Chief minister Mehbooba recently urged the Centre for revocation of the Armed Forces Special Powers Act from some parts of the Valley. Her statement at a counter-terrorism seminar in New Delhi signaled to a great extent also her frustration with New Delhi, that's not willing to even acknowledge the need for removing the controversial law, even from areas which have remained peaceful for almost a decade now.
"We should not shy away from the fact (that) we need to start revocation of AFSPA from some places and see what is the impact," Mehbooba said. "We have used guns, pellet guns, hand grenades, tear gas. We can't continue with that," she said, adding that her party had tied up with the BJP in the state only after agreeing on some agendas, including revocation of the controversial Act.
The AoA also clearly mentions that the government will examine the need for denotifying disturbed areas, which will as a consequence enable the central government to take a final view on the continuation of AFSPA in these areas.
Ironically, however, whenever there is a talk of revocation of AFSPA from some areas, someone from the BJP chips in with ill-informed statements, embarrassing the already cornered state government. Recently, Home Minister Rajnath Singh said that the government was ready to talk to stakeholders in Kashmir to normalise the situation. This was seen as yet another political gimmick, considering elections for two parliamentary constituencies are coming up.

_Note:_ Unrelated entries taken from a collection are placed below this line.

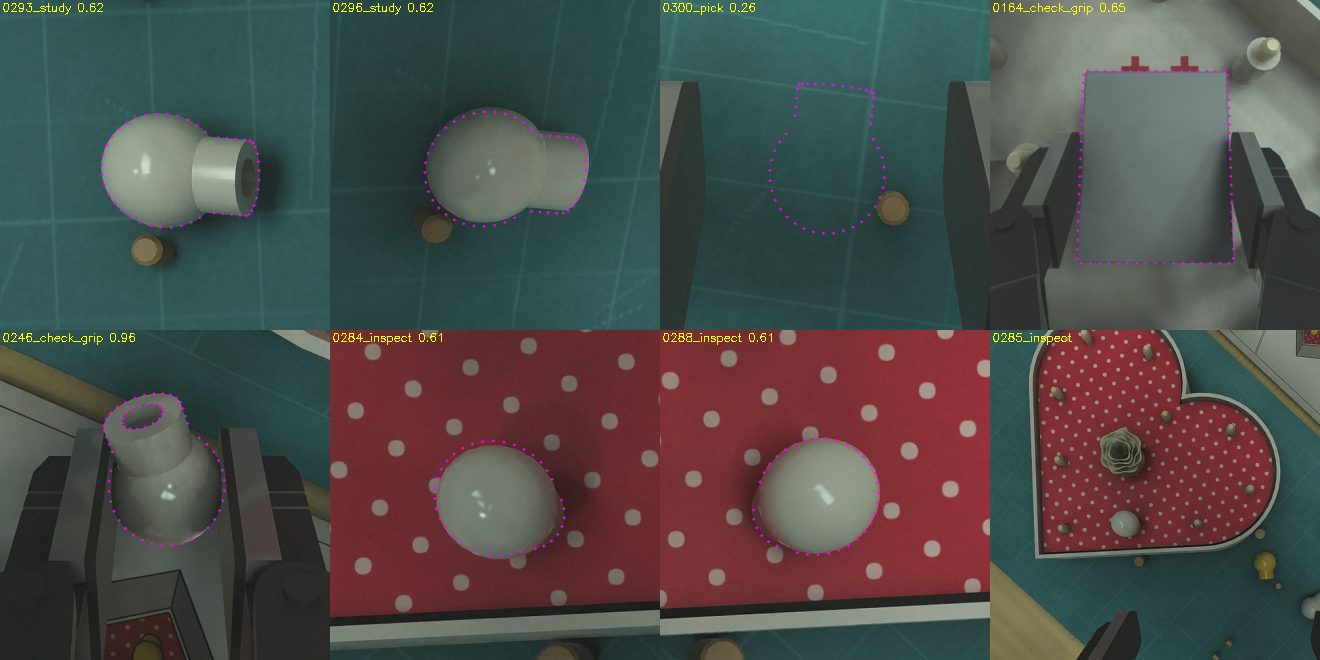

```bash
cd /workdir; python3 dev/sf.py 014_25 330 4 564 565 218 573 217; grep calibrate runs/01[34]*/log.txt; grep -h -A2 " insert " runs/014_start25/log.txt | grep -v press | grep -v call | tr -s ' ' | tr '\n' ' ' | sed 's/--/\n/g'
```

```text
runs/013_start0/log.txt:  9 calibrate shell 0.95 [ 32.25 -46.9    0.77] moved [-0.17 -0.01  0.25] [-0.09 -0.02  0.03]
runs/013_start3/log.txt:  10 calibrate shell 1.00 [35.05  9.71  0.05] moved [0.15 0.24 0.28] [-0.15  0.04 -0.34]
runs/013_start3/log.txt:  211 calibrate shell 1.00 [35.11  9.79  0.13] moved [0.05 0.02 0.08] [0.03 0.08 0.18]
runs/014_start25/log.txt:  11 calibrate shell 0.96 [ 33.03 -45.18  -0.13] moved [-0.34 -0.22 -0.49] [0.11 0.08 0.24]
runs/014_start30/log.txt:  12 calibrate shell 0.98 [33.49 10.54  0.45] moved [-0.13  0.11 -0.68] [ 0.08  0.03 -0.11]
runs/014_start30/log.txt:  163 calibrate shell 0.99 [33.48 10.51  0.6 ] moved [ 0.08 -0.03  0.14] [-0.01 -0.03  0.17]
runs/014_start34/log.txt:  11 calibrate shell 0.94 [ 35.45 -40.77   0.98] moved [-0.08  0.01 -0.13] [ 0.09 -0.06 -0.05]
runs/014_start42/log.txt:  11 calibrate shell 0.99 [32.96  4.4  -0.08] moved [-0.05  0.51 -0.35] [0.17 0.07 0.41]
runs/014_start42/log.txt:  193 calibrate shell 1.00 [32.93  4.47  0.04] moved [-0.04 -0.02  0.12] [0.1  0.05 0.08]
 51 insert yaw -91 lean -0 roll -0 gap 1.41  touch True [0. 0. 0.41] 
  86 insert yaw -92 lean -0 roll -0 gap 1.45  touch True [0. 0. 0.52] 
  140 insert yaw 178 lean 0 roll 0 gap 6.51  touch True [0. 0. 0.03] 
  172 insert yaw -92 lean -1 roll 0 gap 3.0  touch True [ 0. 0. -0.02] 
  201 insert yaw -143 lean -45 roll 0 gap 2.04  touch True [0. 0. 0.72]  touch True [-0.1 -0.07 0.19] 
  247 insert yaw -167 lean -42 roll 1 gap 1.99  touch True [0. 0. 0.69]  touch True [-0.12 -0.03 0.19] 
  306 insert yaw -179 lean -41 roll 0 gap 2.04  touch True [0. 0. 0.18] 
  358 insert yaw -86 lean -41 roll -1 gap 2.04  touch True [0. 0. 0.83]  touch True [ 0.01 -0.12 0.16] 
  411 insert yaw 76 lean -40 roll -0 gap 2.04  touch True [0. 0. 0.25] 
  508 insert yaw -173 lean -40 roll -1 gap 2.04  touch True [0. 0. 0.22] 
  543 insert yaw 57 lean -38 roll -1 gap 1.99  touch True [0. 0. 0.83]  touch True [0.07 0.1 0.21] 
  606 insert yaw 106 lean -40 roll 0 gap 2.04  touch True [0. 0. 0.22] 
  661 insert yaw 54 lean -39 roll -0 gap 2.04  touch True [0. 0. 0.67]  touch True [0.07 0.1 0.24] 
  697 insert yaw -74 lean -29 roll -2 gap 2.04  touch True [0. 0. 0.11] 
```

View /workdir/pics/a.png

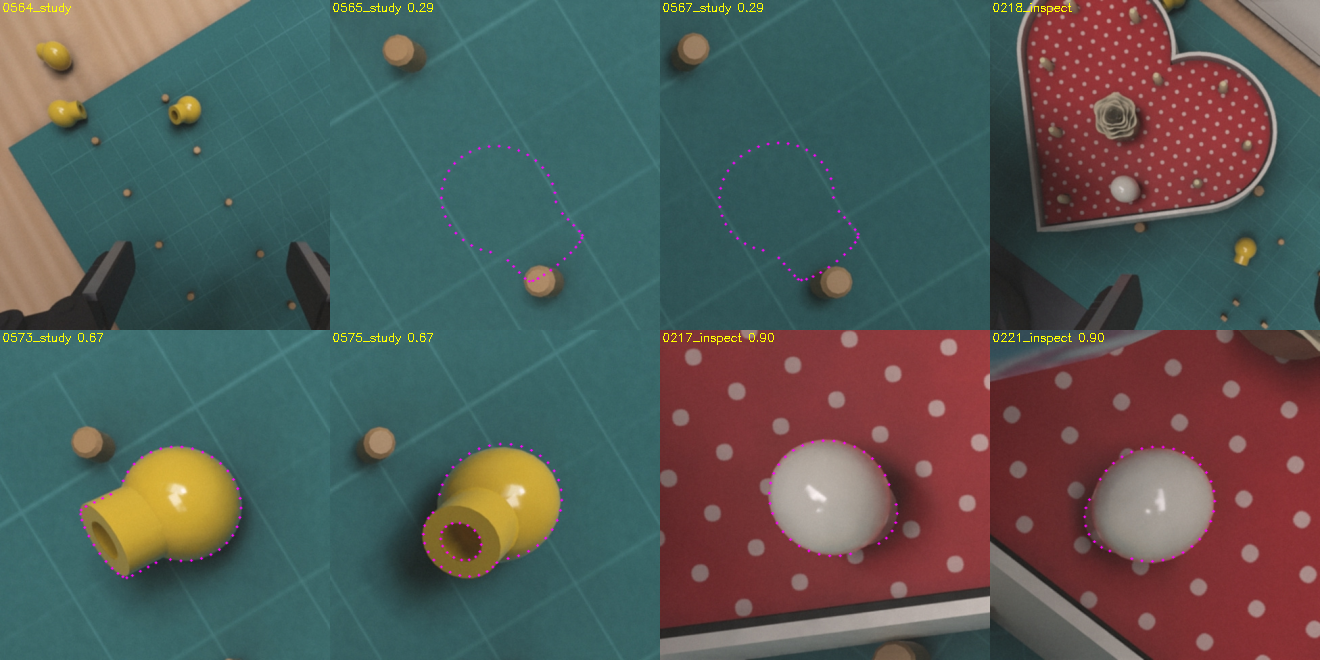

"Following the principles of 'Insaniyat, Kashmiriyat and Jamhooriyat' of the earlier NDA government led by Atal Bihari Vajpayee, the state government will facilitate and help initiate a sustained and meaningful dialogue with all internal stakeholders and political groups irrespective of their ideological views and predilections. The dialogue will seek to build a broad-based consensus on resolution of all outstanding issues of the state," the AoA said.
Another important aspect of this document was Article 370. "The present position will be maintained on all constitutional provisions, including special status," it says.
But the reality is that there have been litigations in courts across the country, and it looks like the article could soon be done away with. This will have huge political implications, not just for the Centre, but also for the state government. Any government which is seen as failing to protect Article 370 which gives special status to Jammu and Kashmir, will be seen as an "enemy" of the state.
The PDP-BJP alliance had also promised to secure a share in the profits of NHPC emanating from Jammu and Kashmir's waters to the state government by reversing all royalty agreements with NHPC, but the process is going nowhere.
However, while the alliance's credibility is getting eroded slowly and gradually, especially of the PDP in the Valley, state finance minister Haseeb Drabu, who is credited for cobbling up the coalition, is hopeful, "It is gradual process which will take time. The Centre will realise its (AoA) importance for the state government. A time will come when they will hand over the power projects back to the state government."
But when that time will come, no one has any clue, not even the parties themselves. The fact is that if the BJP and PDP are unable to deliver on the issues promised to the people, they will face huge challenges. If not today, then in the near future, when they go back to the people to ask for votes.